In contrast, my surroundings are anything but banal. They are, in fact, the only source of sublimity and it shocks me that they have not produced more romantic inhabitants. My first reaction upon arrival was ‘People should not live here.’ It’s simply too beautiful to be inhabited. The mere settlement by people and not by gods or monsters immediately reduces the sublimity of the environment. Situated on a pristine, clear lake, a white stone castle rises upon the heights, staring down the mighty Alps across the shimmering sky-blue mirror.  Nearby my stable, I discovered a small trail that leads up, behind the village, to a ridge that runs to an old abandoned castle in the woods, a relic from the 8th century wars. From here you can look to the mountains on the right or look left, across the lake, to the snow-capped peaks of Eiger, Moench and Jungfrau. The path that leads up this hill is the kind you would take your first love to and, kissed by the summer breeze in the afternoon sun, share your dreams of flying beyond those mountain peaks to some magical world beyond imagining.

No less magical, if not a bit eerie is the walk along the castle quay on a foggy evening in winter. Stepping along toward the town, the lamps flicker on the cobblestone path wedged between the steaming lake and granite reinforcement walls. The towers of the keep loom over the fog in the distance and the ominous knell of church bells signals the passing of another slumbering hour. The thick, palpable fog slows each chime as it passes through the air, as if it would keep its own time in defiance of the whirring speed of the earth’s violent revolutions.

This place is outside of time. But so am I. I’ve come here, of my own will, fleeing a world so inundated with its schizophrenic delusions of progress that it no longer marches, but scrambles like a lunatic in the streets, helter skelter, before collapsing into a blubbering heap, straitjacketed in its own contradictions. But this place is not free of illness. In the florescent lights, hanging from the century-old steel girders, a madness flickers. The creep of insanity is inevitable, the result of the miscegenation of the timeless and the impermanent.

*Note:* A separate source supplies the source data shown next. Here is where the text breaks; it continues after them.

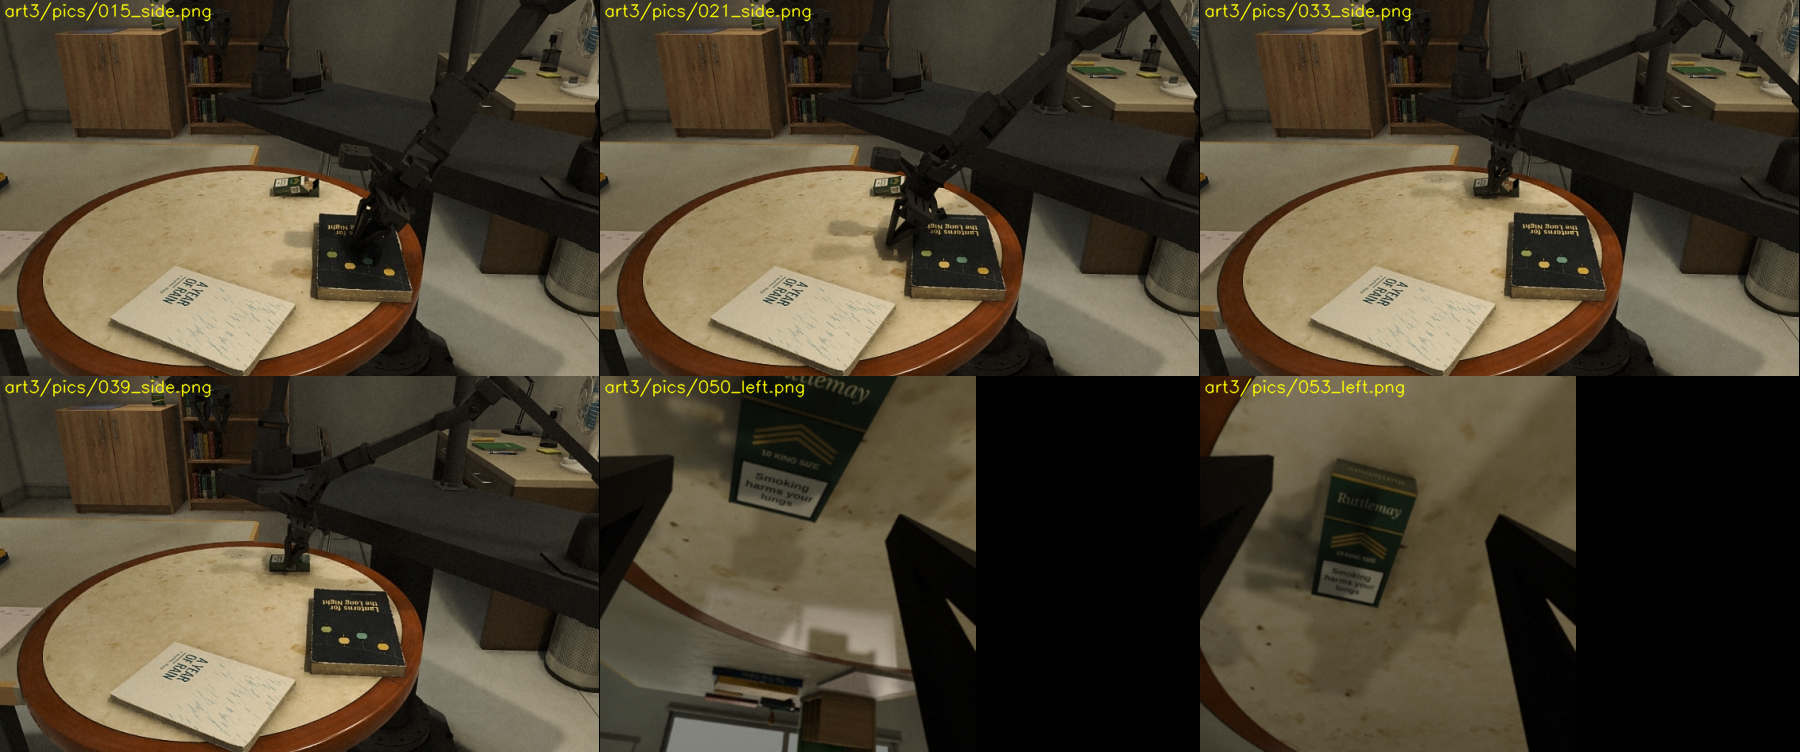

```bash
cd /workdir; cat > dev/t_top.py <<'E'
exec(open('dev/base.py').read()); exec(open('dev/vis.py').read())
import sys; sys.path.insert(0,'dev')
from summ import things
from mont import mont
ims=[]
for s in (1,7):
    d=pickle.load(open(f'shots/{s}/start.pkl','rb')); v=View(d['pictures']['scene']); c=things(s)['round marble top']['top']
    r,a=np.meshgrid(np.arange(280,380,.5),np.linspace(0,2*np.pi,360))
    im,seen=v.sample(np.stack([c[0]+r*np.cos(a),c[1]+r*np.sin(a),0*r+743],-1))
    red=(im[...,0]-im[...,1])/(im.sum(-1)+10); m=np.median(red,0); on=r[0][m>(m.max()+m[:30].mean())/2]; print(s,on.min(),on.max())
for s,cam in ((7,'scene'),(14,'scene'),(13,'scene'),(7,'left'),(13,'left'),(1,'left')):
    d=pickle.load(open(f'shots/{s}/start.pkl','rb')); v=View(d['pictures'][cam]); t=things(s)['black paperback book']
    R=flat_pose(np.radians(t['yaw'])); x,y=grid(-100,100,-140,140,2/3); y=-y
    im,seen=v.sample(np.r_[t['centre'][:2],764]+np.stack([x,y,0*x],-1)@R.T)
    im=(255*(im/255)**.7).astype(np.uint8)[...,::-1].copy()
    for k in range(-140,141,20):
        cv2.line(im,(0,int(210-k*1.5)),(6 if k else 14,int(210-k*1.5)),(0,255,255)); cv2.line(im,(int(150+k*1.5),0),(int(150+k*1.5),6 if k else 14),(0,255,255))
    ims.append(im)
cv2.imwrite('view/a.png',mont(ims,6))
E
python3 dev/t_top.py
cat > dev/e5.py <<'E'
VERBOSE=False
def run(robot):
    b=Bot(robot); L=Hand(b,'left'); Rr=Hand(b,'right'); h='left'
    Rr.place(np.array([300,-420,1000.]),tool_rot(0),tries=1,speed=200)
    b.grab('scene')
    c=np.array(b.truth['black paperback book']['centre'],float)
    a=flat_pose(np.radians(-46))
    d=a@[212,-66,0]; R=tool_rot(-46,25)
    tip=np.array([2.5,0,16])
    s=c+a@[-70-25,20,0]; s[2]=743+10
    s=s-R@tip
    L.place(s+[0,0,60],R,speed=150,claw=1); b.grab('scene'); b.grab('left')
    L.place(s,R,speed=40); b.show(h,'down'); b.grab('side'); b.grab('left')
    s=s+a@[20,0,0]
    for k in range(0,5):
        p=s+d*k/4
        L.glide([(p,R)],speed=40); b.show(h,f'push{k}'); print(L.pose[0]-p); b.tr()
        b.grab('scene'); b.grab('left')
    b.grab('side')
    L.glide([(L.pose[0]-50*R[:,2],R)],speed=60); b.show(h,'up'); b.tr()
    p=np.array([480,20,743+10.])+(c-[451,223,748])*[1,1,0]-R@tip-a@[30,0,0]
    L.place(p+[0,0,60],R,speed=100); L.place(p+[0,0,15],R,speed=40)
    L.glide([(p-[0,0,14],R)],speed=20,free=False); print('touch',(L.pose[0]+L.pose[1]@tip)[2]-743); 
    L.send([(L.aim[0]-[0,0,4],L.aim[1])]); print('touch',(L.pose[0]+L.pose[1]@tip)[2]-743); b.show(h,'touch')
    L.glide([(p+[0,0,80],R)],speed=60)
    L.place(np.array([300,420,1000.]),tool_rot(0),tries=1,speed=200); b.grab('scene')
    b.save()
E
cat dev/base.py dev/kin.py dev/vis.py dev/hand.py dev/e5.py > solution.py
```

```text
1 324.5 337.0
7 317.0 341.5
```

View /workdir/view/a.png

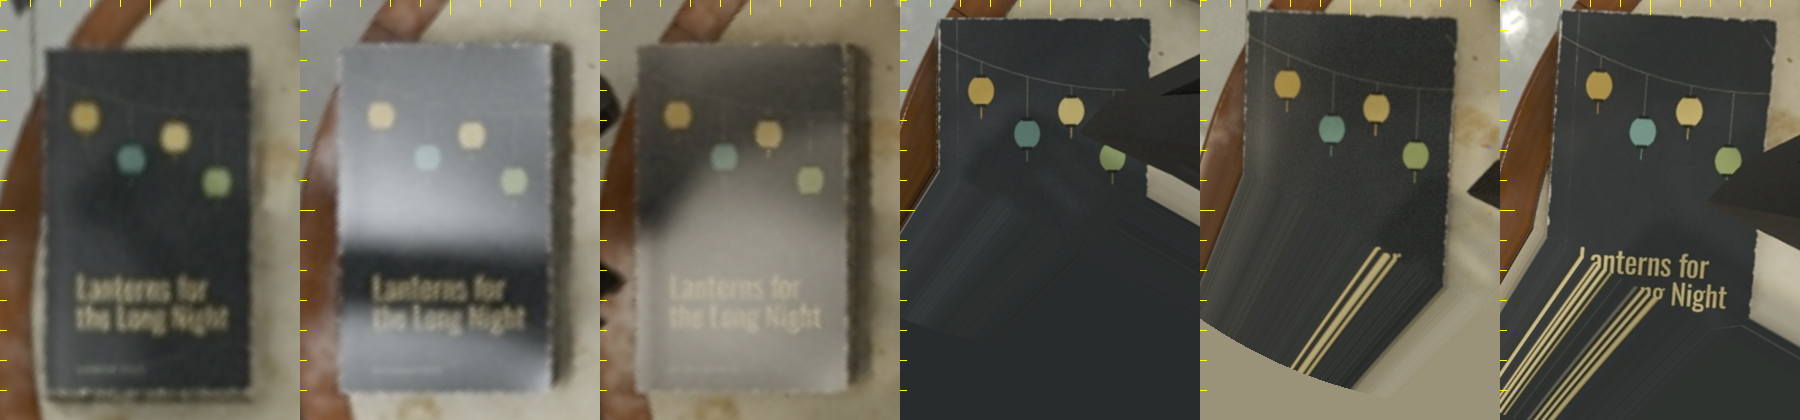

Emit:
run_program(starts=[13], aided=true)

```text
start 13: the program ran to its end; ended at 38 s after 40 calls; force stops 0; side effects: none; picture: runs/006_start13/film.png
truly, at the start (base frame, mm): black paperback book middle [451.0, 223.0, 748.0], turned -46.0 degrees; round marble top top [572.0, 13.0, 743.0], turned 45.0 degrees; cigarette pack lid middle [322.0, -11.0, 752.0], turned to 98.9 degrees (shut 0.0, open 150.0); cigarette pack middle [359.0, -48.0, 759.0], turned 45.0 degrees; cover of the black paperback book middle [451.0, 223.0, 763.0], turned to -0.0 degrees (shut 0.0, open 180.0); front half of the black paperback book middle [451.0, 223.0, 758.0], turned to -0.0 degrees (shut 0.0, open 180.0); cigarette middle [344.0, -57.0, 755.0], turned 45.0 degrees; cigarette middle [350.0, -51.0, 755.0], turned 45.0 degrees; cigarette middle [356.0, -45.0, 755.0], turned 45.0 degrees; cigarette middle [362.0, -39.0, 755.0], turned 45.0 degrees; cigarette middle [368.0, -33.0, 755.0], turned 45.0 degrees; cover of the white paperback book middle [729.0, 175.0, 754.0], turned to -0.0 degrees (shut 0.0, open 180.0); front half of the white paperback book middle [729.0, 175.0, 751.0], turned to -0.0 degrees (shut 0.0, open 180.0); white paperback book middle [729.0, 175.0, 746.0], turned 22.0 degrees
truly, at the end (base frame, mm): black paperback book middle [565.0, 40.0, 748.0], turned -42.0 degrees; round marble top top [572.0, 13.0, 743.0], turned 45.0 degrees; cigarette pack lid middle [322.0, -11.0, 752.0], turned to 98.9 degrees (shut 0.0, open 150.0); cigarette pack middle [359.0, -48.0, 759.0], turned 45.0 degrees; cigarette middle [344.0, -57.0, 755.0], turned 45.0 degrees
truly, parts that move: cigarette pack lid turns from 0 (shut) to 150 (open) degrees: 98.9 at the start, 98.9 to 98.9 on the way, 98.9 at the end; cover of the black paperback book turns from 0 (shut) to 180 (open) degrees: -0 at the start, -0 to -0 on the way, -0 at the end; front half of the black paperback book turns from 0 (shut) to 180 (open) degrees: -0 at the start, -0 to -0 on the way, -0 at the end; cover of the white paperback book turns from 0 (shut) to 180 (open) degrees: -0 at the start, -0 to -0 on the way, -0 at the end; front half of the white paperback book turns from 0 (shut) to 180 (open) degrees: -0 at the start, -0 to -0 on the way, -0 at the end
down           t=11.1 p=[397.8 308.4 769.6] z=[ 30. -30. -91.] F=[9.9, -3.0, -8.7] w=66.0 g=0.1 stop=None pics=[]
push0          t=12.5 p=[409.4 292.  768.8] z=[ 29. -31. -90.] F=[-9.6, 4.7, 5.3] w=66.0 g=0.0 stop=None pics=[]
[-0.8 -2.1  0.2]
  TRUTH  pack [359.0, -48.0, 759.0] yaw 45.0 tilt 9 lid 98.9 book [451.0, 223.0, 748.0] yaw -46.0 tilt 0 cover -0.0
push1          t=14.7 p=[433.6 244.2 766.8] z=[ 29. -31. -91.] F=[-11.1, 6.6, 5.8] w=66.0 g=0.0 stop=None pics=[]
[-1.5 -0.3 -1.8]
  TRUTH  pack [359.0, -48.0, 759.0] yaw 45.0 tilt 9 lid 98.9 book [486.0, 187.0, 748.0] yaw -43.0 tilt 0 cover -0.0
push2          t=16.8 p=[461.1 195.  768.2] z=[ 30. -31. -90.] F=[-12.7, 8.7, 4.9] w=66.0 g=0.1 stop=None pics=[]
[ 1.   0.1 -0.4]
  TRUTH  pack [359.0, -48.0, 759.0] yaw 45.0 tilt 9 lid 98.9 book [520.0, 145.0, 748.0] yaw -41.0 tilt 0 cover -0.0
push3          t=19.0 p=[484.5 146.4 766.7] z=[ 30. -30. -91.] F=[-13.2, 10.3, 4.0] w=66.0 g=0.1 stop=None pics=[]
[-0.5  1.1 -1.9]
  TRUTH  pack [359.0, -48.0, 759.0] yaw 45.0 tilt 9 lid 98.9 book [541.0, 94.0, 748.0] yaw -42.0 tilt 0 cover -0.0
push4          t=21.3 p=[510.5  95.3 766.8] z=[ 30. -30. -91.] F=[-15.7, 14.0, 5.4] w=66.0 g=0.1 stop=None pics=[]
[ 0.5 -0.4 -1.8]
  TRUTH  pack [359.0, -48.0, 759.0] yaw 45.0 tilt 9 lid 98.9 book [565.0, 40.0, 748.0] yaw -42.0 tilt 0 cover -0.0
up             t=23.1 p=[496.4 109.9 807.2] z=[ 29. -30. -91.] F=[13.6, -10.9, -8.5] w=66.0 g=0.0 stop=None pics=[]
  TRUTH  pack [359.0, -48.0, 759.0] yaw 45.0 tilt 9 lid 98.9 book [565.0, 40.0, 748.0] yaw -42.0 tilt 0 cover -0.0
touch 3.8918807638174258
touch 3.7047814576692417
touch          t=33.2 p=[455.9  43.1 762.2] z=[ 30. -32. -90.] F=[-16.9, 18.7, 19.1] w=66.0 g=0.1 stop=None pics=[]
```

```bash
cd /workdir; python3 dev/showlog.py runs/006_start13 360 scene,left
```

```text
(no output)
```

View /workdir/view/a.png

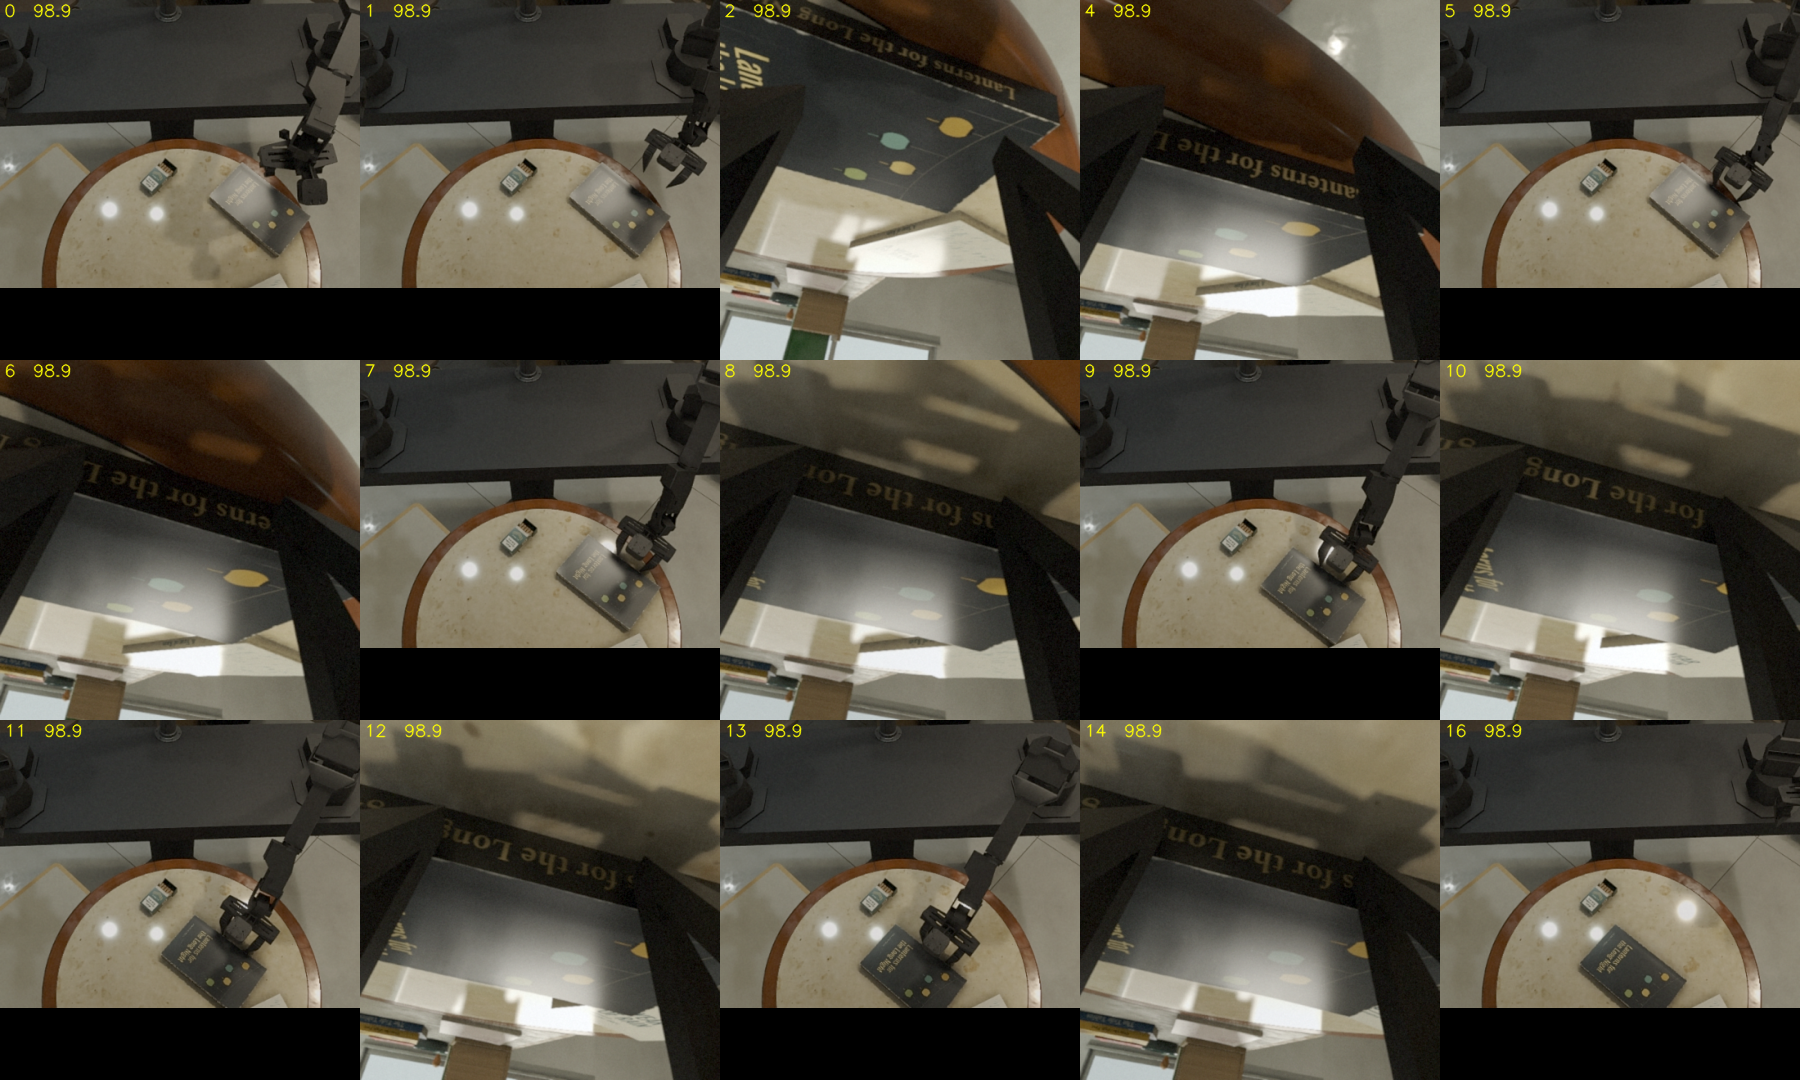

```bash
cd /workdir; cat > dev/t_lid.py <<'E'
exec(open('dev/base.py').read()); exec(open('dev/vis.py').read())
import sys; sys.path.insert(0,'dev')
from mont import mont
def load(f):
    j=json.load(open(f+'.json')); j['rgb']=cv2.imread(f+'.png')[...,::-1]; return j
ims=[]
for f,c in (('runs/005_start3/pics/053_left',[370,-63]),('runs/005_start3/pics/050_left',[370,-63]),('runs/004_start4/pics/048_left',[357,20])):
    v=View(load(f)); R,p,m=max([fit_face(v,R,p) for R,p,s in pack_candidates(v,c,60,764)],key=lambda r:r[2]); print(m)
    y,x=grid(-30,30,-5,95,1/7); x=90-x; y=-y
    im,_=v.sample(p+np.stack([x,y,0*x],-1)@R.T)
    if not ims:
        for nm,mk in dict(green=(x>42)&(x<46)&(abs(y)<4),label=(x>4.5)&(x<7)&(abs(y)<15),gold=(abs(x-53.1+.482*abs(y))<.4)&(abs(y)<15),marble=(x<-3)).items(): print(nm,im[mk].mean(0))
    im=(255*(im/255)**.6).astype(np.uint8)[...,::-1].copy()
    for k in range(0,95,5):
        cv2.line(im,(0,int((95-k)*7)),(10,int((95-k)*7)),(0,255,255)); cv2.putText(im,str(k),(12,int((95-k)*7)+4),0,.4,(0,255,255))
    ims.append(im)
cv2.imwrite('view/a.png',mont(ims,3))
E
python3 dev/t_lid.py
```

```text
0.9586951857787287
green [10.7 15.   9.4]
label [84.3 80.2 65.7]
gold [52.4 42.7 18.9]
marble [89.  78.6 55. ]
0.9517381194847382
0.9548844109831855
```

I sat on horseback, just inside the tree line, on a dreary winter’s day, surveying the mist that cradled the town. The breath of the horse rose up in columns of steam, not unlike the steam from the 'iron horse' that one day ended our primeval enslavement of this animal. And I lamented the passing of an age in which two worlds, each the other’s mortal enemy, existed simultaneously for the briefest of moments in history. And yet it is in this exact moment that I find inside myself, the eclipse of the mystic and the scientific. But no matter the sheer force of will that I employ, I cannot recreate this moment outside myself. And so I remain in limbo, trapped betwixt the sublimity of a timeless world and the banality of the ephemeral one. But I wait, just inside the tree line, for a shadow to pass across the sun.